I saw that nsin(1/n) goes to 1 because of some other question I solved earlier and that would make everything 0

which means that $\displaystyle a_k \rightarrow 0$ making the series conditionally convergent?

if this is wrong, could you please point out what my error of thinking about this is? from what you see how I analyzed this atleast...

thanks

2. Originally Posted by akhayoon
$\displaystyle \sum(-1)^{n}[1-nsin(1/n)]$ determine if A.convergent, C.convergent or divergent

I chose C.Convergent

I saw that nsin(1/n) goes to 1 because of some other question I solved earlier and that would make everything 0

which means that $\displaystyle a_k \rightarrow 0$ making the series conditionally convergent?

if this is wrong, could you please point out what my error of thinking about this is? from what you see how I analyzed this atleast...

thanks
this is wrong...is this statement true here $\displaystyle a_{n+1}<a_n,\forall{n}\in\mathbb{Z^{+}}$?

3. I don't even know what that means.....is this relevant to solving the question?

4. Originally Posted by akhayoon
I don't even know what that means.....is this relevant to solving the question?
Yes...it means for every positive integer is the next term in the sequence less than the one before it...that is necesarry in proving an alternating series convergent

5. how would i go about doing that with something that has something like nsin(1/n) in it?

6. Originally Posted by akhayoon
how would i go about doing that with something that has something like nsin(1/n) in it?
you evaluate it...check it...does any value of sin(1/x)<0?

7. I guess not, but I still can't make the connection, and I'm getting I'm getting kind of confused actually...

8. Originally Posted by akhayoon
I guess not, but I still can't make the connection, and I'm getting I'm getting kind of confused actually...
Ok before we continue...do you actually know how to apply the alternating series test?

9. all I know is that the series must be positive and that it must be decreasing, my main problem is I don't know how to actually apply this to a series with sin, ln etc...

10. Originally Posted by akhayoon
all I know is that the series must be positive and that it must be decreasing, my main problem is I don't know how to actually apply this to a series with sin, ln etc...
Ok...the theorem states that if $\displaystyle a_{n+1}<a_n$ and $\displaystyle \lim_{n \to {\infty}}a_n=0$...now do both those things apply to your series?
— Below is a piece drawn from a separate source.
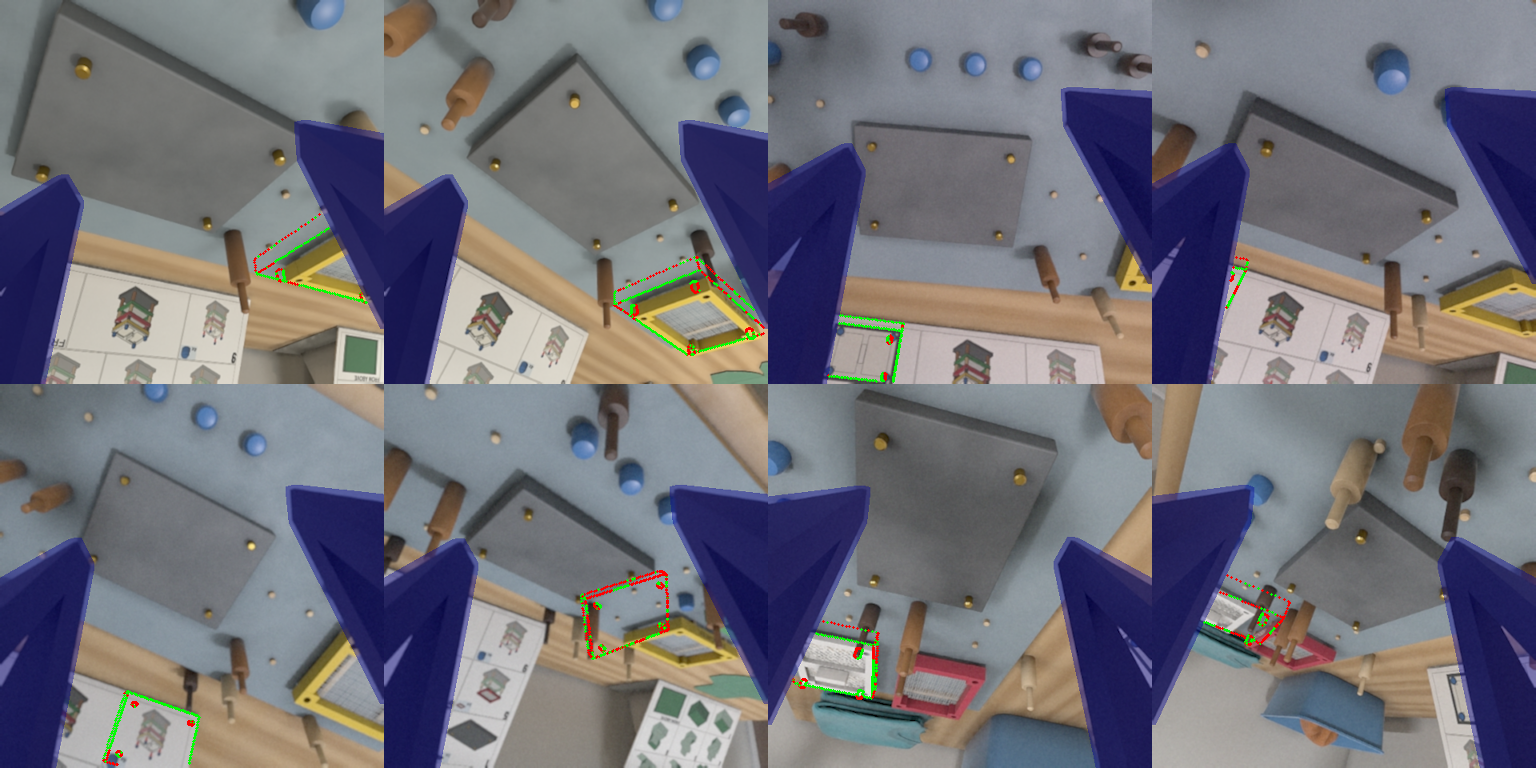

If so it is conditonally convergent

11. well I found out before that $\displaystyle a_k goes to 0$

however, how do I show that

$\displaystyle (-1)^{n+1}[1-(n+1)sin(1/n+1)]< (-1)^{n}[1-nsin(1/n)]$

do I just plug in 1 for the value of n or something...in this course I can't use a calculator...

12. Originally Posted by akhayoon
well I found out before that $\displaystyle a_k goes to 0$

however, how do I show that

$\displaystyle (-1)^{n+1}[1-(n+1)sin(1/n+1)]< (-1)^{n}[1-nsin(1/n)]$

do I just plug in 1 for the value of n or something...in this course I can't use a calculator...
First of all you dont include the $\displaystyle (-1)^{n}$ in the test for the decreasing terms...and I will tell you that it does decrease...so now that we know both those things what can we conclude?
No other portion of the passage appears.